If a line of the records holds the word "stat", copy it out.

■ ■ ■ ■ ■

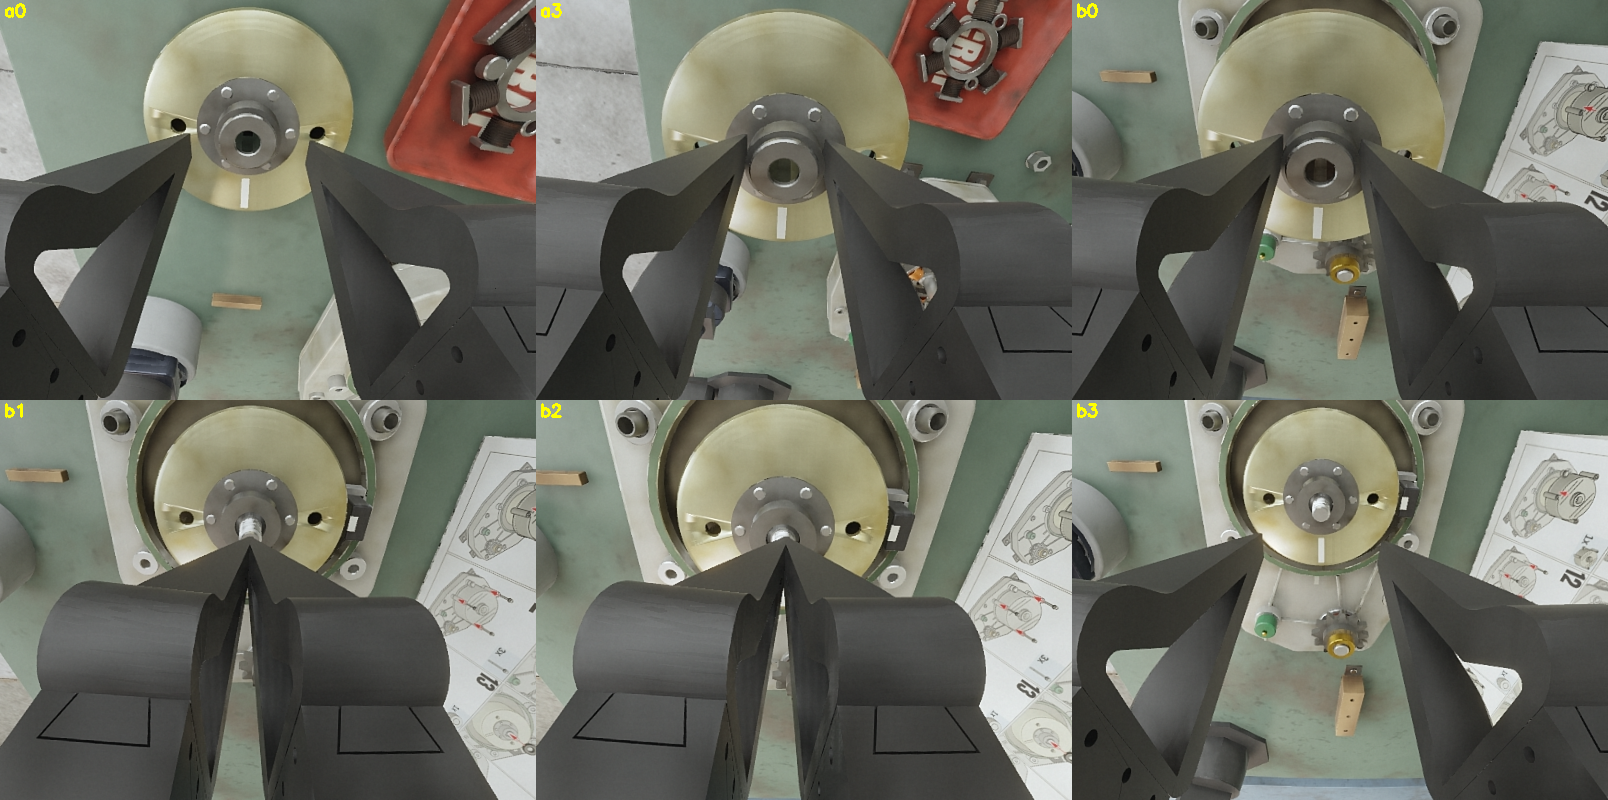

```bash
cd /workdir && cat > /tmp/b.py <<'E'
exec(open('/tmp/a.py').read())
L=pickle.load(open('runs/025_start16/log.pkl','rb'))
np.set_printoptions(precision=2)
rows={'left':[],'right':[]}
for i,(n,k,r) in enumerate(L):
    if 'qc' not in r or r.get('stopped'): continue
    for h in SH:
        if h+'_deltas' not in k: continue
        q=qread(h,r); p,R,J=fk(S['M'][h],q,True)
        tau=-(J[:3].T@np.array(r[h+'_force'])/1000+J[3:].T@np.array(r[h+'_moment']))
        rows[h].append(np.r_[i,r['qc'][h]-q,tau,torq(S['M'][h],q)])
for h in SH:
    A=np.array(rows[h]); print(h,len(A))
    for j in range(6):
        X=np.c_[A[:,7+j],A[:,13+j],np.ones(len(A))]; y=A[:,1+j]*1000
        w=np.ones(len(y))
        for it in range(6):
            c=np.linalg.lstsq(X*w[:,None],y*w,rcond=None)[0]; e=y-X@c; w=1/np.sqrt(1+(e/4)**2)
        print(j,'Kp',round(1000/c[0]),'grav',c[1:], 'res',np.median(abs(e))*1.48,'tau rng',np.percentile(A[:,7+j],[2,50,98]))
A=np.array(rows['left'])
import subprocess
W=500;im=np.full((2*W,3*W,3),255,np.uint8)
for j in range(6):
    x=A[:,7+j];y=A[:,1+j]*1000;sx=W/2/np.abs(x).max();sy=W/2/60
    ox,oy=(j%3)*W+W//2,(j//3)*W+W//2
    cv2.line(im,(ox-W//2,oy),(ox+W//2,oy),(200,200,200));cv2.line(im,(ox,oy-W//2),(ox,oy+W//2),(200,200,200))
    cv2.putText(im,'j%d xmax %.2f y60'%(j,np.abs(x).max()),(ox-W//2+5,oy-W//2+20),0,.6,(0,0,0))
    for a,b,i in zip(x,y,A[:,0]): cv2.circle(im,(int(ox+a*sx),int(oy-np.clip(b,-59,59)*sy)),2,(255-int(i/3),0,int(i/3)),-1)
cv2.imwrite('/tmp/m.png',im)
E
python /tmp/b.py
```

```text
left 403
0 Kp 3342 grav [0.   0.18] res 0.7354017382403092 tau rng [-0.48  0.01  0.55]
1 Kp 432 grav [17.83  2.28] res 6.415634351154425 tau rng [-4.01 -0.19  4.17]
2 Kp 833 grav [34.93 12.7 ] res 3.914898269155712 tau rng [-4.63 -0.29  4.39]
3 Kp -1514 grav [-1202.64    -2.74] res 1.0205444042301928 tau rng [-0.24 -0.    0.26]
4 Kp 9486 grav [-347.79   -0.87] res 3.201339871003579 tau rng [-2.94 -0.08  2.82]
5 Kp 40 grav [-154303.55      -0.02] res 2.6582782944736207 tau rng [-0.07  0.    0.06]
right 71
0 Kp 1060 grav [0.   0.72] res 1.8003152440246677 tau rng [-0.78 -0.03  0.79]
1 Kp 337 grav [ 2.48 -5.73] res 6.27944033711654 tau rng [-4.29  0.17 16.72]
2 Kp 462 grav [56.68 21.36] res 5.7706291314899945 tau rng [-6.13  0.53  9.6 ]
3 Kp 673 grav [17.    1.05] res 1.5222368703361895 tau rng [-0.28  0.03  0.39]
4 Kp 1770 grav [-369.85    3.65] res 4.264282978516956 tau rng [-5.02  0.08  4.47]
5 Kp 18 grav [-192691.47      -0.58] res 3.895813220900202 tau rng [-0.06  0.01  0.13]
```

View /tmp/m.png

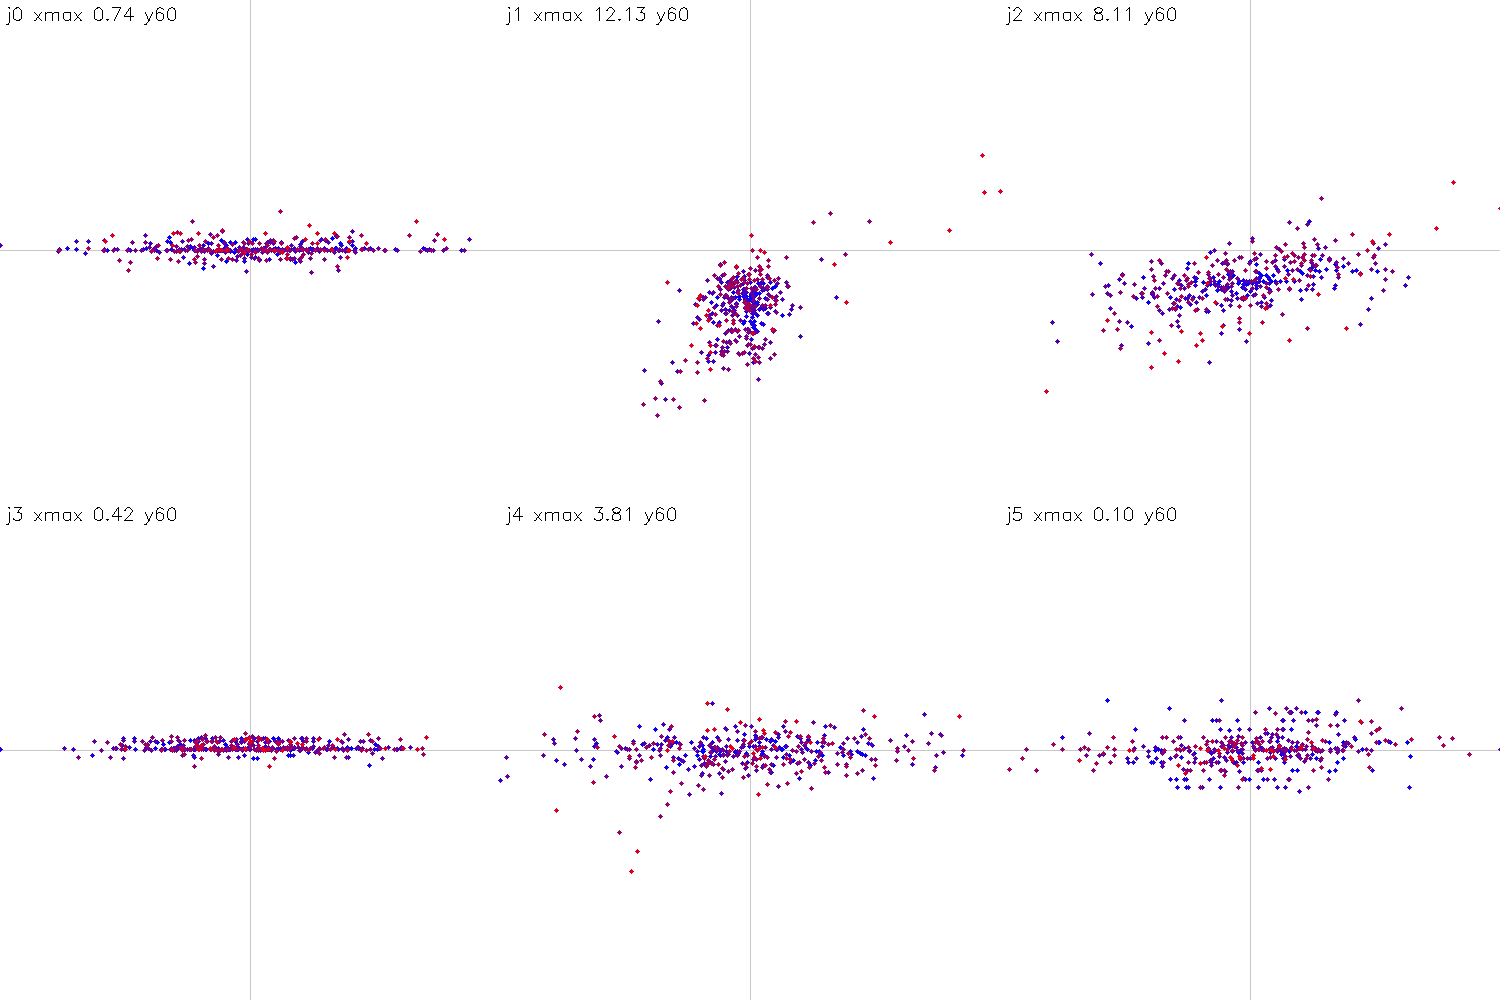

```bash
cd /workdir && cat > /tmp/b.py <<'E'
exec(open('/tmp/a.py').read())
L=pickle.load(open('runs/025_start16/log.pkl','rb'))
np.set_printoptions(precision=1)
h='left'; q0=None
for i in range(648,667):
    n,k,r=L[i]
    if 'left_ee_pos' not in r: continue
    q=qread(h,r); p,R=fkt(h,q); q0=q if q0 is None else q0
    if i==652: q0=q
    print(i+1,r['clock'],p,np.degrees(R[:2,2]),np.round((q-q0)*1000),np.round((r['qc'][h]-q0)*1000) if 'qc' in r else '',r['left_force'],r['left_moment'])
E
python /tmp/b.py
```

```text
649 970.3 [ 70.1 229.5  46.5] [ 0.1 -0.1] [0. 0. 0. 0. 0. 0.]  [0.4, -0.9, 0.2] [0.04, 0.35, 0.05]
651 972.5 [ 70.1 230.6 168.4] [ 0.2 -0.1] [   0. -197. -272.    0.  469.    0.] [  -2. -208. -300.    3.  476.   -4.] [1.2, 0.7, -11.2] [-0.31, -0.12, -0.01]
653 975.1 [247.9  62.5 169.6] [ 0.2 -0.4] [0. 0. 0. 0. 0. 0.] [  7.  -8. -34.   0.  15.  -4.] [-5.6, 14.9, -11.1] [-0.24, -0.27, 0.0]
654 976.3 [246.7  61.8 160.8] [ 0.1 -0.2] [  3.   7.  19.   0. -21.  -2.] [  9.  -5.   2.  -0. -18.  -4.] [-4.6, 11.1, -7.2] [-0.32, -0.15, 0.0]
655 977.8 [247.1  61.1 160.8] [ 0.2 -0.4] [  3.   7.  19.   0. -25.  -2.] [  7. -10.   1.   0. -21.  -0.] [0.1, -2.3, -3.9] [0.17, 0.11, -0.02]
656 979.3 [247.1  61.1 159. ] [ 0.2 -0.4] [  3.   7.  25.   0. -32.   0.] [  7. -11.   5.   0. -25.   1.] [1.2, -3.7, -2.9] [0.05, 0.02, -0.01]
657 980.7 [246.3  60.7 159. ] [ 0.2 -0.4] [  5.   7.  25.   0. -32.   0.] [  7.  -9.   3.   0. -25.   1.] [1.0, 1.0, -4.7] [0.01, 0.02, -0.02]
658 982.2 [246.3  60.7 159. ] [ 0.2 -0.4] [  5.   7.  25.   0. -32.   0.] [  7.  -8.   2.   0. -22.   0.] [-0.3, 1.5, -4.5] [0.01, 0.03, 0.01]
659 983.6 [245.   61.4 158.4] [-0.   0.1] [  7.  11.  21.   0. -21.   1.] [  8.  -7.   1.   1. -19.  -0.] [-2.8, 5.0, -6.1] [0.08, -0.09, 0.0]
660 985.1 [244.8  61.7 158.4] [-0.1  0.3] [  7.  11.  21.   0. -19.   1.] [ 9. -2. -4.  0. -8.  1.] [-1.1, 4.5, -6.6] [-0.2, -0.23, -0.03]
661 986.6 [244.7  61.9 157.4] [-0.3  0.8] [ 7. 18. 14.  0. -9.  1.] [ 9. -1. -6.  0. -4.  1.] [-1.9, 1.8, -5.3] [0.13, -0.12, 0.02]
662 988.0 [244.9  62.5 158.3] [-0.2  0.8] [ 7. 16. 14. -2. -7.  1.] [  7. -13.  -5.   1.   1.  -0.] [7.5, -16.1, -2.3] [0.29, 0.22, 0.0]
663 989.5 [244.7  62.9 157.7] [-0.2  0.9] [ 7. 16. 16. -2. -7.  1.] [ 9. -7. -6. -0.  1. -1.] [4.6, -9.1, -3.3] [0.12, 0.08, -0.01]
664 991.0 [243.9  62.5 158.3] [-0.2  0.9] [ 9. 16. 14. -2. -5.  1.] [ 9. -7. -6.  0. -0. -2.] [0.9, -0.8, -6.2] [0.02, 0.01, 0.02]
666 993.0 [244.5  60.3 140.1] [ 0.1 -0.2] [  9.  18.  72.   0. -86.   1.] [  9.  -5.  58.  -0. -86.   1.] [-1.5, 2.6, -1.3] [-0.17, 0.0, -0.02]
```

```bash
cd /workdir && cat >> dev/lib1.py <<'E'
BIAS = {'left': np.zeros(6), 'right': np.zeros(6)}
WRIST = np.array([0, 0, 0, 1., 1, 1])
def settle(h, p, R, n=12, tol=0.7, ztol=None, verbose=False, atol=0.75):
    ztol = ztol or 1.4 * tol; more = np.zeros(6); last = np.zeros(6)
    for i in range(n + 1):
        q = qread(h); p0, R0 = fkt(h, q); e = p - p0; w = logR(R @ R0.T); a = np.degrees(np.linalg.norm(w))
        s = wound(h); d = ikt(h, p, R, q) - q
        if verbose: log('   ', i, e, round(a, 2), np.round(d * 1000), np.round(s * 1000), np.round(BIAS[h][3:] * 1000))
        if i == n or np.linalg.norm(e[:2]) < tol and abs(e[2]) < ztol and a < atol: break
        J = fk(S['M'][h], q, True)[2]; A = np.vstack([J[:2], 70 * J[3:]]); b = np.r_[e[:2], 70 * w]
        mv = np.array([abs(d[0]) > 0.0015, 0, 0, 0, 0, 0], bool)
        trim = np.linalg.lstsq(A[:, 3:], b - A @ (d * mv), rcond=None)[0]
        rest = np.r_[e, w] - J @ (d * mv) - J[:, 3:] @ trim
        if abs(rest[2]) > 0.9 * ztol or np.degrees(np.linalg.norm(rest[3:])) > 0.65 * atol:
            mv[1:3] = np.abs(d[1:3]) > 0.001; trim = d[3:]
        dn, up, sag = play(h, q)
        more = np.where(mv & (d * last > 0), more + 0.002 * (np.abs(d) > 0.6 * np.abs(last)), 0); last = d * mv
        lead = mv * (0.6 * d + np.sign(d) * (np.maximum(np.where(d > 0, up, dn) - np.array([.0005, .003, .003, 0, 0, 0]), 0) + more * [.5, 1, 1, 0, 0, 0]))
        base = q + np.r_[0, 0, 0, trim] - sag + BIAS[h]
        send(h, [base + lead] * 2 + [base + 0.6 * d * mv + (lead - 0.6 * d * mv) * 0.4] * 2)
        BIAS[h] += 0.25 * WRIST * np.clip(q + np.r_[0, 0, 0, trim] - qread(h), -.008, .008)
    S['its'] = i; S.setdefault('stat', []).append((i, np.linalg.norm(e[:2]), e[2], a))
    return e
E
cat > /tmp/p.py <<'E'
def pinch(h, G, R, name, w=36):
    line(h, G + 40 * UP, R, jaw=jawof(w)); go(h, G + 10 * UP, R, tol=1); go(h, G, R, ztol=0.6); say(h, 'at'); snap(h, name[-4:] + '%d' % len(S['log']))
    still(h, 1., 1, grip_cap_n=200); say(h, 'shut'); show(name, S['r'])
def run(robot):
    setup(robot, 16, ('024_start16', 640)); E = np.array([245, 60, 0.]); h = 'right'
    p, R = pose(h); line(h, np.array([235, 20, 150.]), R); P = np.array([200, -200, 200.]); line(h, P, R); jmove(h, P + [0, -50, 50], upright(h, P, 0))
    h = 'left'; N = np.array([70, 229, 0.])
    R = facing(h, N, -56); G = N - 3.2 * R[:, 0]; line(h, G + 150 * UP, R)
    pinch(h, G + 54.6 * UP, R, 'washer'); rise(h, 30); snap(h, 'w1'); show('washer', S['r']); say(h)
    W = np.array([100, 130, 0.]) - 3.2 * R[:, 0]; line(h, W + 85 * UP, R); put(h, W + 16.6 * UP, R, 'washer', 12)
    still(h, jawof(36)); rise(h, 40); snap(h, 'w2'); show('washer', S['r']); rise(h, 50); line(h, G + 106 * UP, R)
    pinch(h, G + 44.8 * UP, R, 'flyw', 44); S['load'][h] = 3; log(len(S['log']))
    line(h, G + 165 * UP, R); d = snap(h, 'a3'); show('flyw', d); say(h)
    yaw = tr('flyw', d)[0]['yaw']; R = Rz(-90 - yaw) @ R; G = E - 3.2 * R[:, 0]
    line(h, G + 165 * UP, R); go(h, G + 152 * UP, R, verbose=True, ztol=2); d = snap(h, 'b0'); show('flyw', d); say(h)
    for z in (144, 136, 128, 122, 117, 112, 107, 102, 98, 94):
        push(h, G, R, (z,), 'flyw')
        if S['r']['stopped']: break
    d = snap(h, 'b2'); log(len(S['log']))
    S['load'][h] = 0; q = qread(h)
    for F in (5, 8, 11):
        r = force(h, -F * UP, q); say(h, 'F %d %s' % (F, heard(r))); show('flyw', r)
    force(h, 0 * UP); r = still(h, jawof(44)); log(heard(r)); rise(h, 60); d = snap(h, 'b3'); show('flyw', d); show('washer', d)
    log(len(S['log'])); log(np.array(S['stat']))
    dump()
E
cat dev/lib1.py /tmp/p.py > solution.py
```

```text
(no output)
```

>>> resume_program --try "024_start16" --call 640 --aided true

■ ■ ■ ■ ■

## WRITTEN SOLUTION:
    S['its'] = i; S.setdefault('stat', []).append((i, np.linalg.norm(e[:2]), e[2], a))
    log(len(S['log'])); log(np.array(S['stat']))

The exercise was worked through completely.